Si vous cochez une ou plusieurs de ces cases, le réflexe utile n’est pas de forcer la dose “par principe”, mais de la réduire franchement ou de l’espacer davantage. La bonne suite logique, alors, consiste à voir comment garder le rituel sans dépasser le cadre.
Comment le boire sans dépasser les repères
Quand je conseille le matcha pendant la grossesse, je préfère une approche simple et mesurable. Pas besoin de tout interdire, mais il faut sortir du “au feeling”. Une cuillère bombée n’est pas la même chose qu’une demi-cuillère rase, et cette nuance change vite la journée entière.
- Mesurez la poudre plutôt que de doser à l’œil.
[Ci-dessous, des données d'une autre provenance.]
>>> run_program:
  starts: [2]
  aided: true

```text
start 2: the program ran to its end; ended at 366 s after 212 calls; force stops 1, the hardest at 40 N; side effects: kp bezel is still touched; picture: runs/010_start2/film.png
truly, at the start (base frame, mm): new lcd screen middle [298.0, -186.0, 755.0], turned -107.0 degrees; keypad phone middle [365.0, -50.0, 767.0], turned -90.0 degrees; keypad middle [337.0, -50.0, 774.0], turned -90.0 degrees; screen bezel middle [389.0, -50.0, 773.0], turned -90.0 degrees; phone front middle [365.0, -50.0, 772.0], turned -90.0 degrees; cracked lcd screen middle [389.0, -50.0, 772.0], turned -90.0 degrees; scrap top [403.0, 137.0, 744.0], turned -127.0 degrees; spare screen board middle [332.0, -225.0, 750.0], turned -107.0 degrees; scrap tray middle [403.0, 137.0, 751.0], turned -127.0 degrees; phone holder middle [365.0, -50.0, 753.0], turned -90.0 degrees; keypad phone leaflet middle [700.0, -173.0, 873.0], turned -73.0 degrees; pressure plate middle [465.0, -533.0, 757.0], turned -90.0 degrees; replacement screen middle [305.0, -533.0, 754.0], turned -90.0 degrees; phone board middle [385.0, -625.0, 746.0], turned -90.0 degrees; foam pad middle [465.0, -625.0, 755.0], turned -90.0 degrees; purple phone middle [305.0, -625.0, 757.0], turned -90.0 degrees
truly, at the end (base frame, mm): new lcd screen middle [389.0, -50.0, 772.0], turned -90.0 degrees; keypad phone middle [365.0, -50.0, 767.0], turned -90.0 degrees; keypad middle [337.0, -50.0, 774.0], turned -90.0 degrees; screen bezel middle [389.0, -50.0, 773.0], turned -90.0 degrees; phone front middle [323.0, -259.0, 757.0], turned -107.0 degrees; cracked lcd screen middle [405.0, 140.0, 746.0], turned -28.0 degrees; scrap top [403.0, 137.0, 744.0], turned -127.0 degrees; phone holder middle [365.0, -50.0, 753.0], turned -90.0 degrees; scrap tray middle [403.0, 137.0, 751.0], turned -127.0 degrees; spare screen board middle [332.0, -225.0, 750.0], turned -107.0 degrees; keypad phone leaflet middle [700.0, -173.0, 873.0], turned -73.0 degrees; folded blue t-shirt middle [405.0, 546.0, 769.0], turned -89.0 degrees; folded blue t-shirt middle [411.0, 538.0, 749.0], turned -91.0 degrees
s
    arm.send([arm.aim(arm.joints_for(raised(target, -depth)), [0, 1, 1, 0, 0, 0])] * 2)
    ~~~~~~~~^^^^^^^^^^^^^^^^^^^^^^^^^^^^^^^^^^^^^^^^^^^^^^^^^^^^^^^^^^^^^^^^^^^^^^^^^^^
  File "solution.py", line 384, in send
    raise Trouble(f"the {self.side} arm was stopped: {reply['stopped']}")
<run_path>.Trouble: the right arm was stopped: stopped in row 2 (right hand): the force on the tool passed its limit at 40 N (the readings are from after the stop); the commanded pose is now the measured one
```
Une petite portion est plus facile à maîtriser qu’un bol très chargé.
- Préférez le matin ou le début d’après-midi. Plus vous le buvez tard, plus le risque de perturber le sommeil augmente.
- Comptez toutes les sources de caféine de la journée, y compris le café, le thé, le chocolat et les boissons du commerce.
- Évitez d’en faire une routine automatique si vous êtes déjà à la limite avec vos autres apports.
- Restez sobre sur le sucre si vous le transformez en latte très sucré, surtout si votre suivi grossesse demande de surveiller les apports glucidiques.
Dans la pratique, je trouve qu’un matcha léger, pris le matin et pensé comme un plaisir occasionnel, s’intègre beaucoup mieux qu’une version forte consommée par habitude. Le point suivant compte tout autant, mais il est souvent oublié : le fer.
Le point qui compte vraiment avec le fer et les compléments prénataux
Le matcha fait partie des boissons riches en composés végétaux qui peuvent gêner l’absorption du fer non héminique, c’est-à-dire le fer apporté par les végétaux et une partie des compléments. En grossesse, c’est important, parce que les besoins en fer augmentent nettement et que les réserves peuvent déjà être fragiles. Si vous prenez un complément prénatal contenant du fer, évitez de l’associer au matcha.Mayo Clinic conseille de ne pas boire thé ou café dans l’heure qui suit une prise de fer. En pratique, je préfère souvent laisser un peu plus de marge si la ferritine est basse, surtout chez les femmes qui ont déjà des antécédents d’anémie. L’idée n’est pas de dramatiser le matcha, mais de ne pas le placer au mauvais moment.
- Prenez le complément en fer avec de l’eau ou avec un aliment riche en vitamine C.
- Éloignez le matcha du repas le plus riche en fer si vous avez un bilan sanguin limite.
- Si votre sage-femme ou votre médecin vous a parlé de carence, soyez plus stricte sur le timing.
Ce détail de timing change souvent plus de choses qu’un simple “je réduis un peu”. Une fois ce point réglé, il reste à décider si le matcha vaut encore la peine dans votre rythme actuel.
La règle simple que je garderais si vous hésitez encore
Si votre grossesse se passe bien, que votre sommeil tient encore la route et que votre apport total en caféine reste clairement en dessous du repère prudent, un petit matcha peut rester compatible. En revanche, si vous êtes déjà à la limite avec le café, si vous avez une carence en fer, ou si la caféine vous donne le moindre signal d’alerte, je préfère vous orienter vers une réduction nette plutôt qu’un compromis flou.Je résume ainsi mon approche : un matcha occasionnel, le matin, bien dosé et séparé du fer, oui ; un matcha quotidien, fort, tardif et ajouté à d’autres sources de caféine, non. C’est cette distinction simple qui permet de garder le plaisir sans compliquer la grossesse inutilement.